3 Mayıs Basın Özgürlüğü Günü nedeniyle yasal olarak sahip olunan özgürlüklerin fiili durumda ne kadar geçerli olduğu ve basın kuruluşlarının maruz kaldığı, idari, siyasi ve hukuki sınırlamaların evrensel standartlara uygunluğu sorgulanıyor.

Ulusal basın kuruluşlarında daha ziyade siyasal ve ekonomik grupların oluşturduğu baskı gruplarının etkisi hissedilirken, Yerel basın toplumsal yüzeyin her noktası ile yüzleşmek zorunda kalıyor.
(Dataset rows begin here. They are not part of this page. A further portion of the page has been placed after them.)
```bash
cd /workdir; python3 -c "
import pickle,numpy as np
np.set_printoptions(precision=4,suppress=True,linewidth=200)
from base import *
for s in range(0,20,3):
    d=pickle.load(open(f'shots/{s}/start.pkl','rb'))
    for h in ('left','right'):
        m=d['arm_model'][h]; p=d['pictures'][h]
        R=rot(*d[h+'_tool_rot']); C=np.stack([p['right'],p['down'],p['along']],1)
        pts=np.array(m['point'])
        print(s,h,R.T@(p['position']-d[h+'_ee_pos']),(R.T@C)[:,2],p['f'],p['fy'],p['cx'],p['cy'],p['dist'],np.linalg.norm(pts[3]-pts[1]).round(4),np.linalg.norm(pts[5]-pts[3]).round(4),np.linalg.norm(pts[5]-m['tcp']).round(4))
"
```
Sosyal gruplar ve kişiler, rahatsızlık duydukları haberler konusunda, zaman zaman basın kuruluşlarının bağımsızlığına müdahale anlamına gelen davranışlardan çekinmezken, bir yandan bilgiye ulaşmaya ve yaymaya çalışan basın kuruluşları, bir yandan da müdahalelere karşı bağımsızlığını korumaya çalışıyor.

Düzce Basın Birliği Başkanı Tuncay Türkgülü, yasanın basın özgürlüğünün sınırlarını belirlediğini, ancak haber üretme, yorumlama ve yayma gibi konularda özgürlük sağladığını belirtirken, yasada da belirtildiği gibi, basın özgürlüğünün, demokratik toplumun gereklerine uygun bir şekilde kollanılmasının esas olduğunu söyledi.

Türkgülü, Basın özgürlüğünün Demokratik özgürlüklerin tam olarak var olabildiği ortamlarda mümkün olduğunu, vatandaşların görüşlerini ifade etmekten çekindiği bir ortamda, basının ne kadar özgür olduğunun tartışmalı olduğunu da dile getirdi.